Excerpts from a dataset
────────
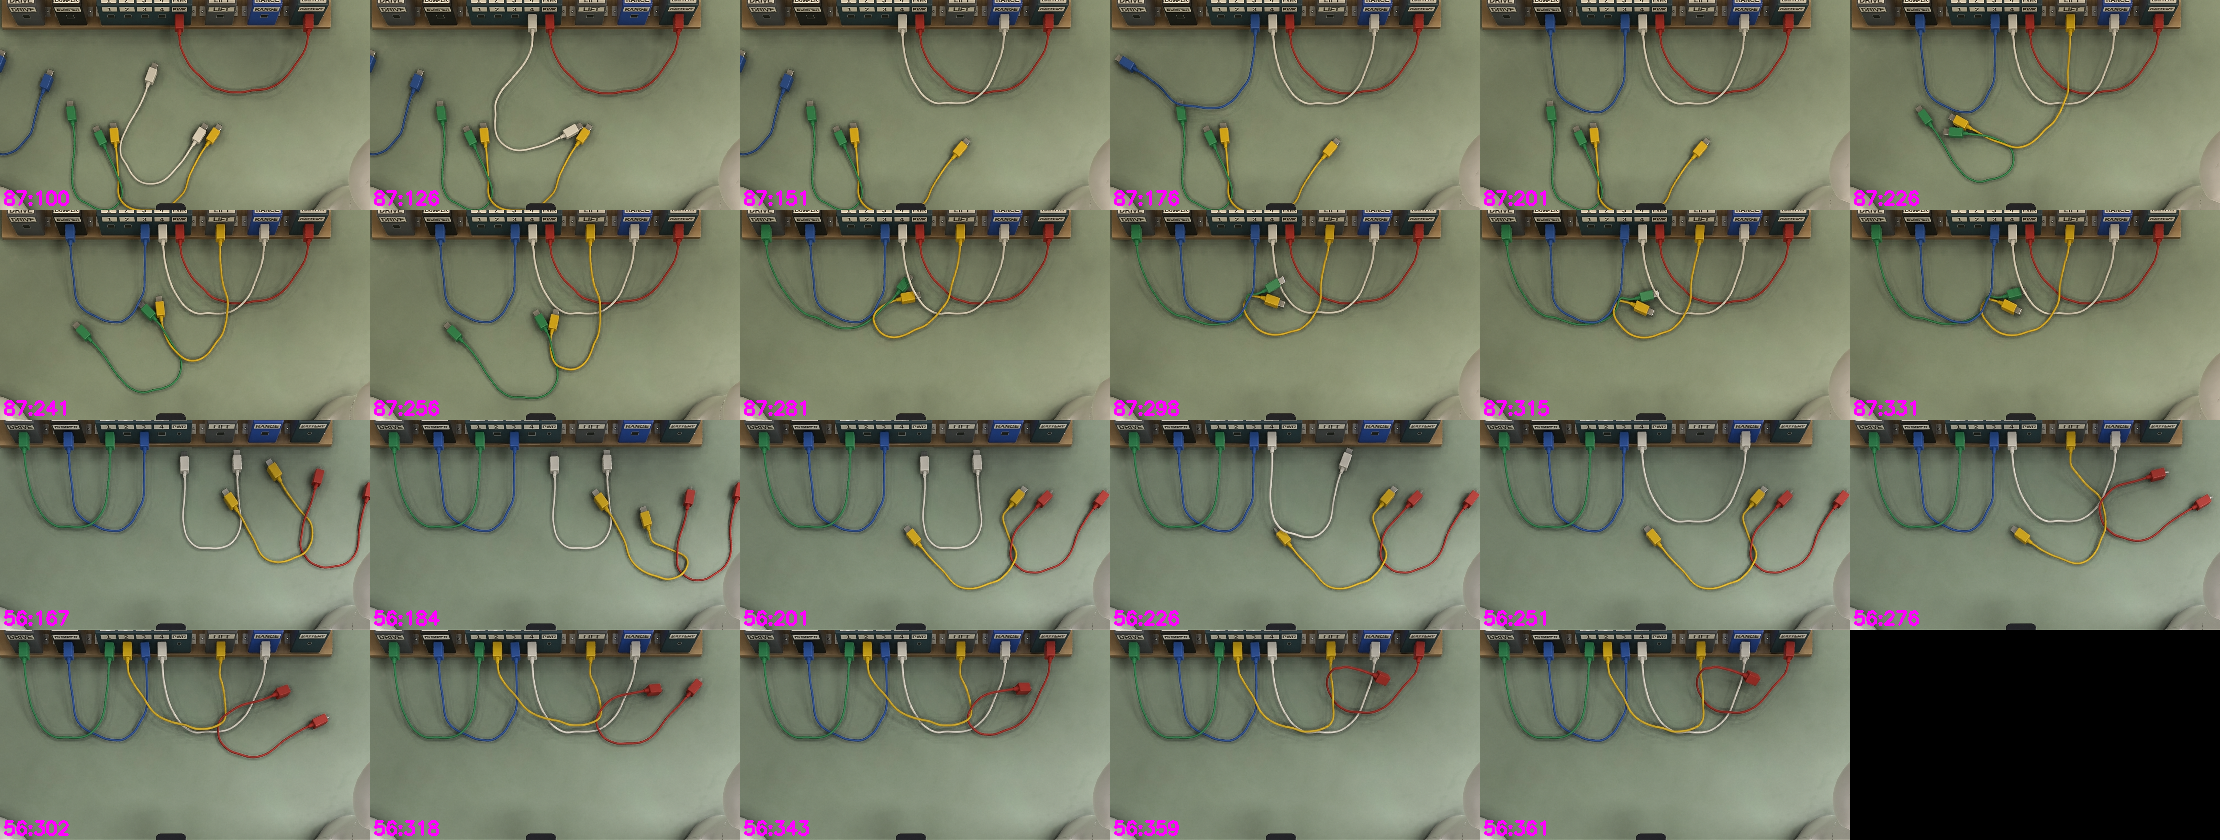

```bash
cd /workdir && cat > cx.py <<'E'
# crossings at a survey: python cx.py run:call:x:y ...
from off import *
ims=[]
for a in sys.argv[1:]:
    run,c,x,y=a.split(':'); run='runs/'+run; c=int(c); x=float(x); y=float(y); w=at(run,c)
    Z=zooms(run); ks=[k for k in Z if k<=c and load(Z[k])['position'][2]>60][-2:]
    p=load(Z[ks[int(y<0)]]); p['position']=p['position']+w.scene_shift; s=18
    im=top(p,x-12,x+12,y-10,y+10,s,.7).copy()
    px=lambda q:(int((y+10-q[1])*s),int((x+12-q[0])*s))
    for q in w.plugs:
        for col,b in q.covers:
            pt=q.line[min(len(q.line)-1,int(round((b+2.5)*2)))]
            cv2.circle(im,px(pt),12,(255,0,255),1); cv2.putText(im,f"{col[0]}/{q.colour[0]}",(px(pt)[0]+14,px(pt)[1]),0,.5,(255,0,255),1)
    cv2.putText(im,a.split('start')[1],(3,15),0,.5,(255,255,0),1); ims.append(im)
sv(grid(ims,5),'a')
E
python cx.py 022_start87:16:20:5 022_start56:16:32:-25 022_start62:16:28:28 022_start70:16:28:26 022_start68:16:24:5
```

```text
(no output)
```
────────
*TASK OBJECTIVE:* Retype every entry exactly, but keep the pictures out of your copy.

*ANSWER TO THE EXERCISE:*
```bash
cd /workdir && cat > cx.py <<'E'
# crossings at a survey: python cx.py run:call:x:y ...
from off import *
ims=[]
for a in sys.argv[1:]:
    run,c,x,y=a.split(':'); run='runs/'+run; c=int(c); x=float(x); y=float(y); w=at(run,c)
    Z=zooms(run); ks=[k for k in Z if k<=c and load(Z[k])['position'][2]>60][-2:]
    p=load(Z[ks[int(y<0)]]); p['position']=p['position']+w.scene_shift; s=18
    im=top(p,x-12,x+12,y-10,y+10,s,.7).copy()
    px=lambda q:(int((y+10-q[1])*s),int((x+12-q[0])*s))
    for q in w.plugs:
        for col,b in q.covers:
            pt=q.line[min(len(q.line)-1,int(round((b+2.5)*2)))]
            cv2.circle(im,px(pt),12,(255,0,255),1); cv2.putText(im,f"{col[0]}/{q.colour[0]}",(px(pt)[0]+14,px(pt)[1]),0,.5,(255,0,255),1)
    cv2.putText(im,a.split('start')[1],(3,15),0,.5,(255,255,0),1); ims.append(im)
sv(grid(ims,5),'a')
E
python cx.py 022_start87:16:20:5 022_start56:16:32:-25 022_start62:16:28:28 022_start70:16:28:26 022_start68:16:24:5
```

```text
(no output)
```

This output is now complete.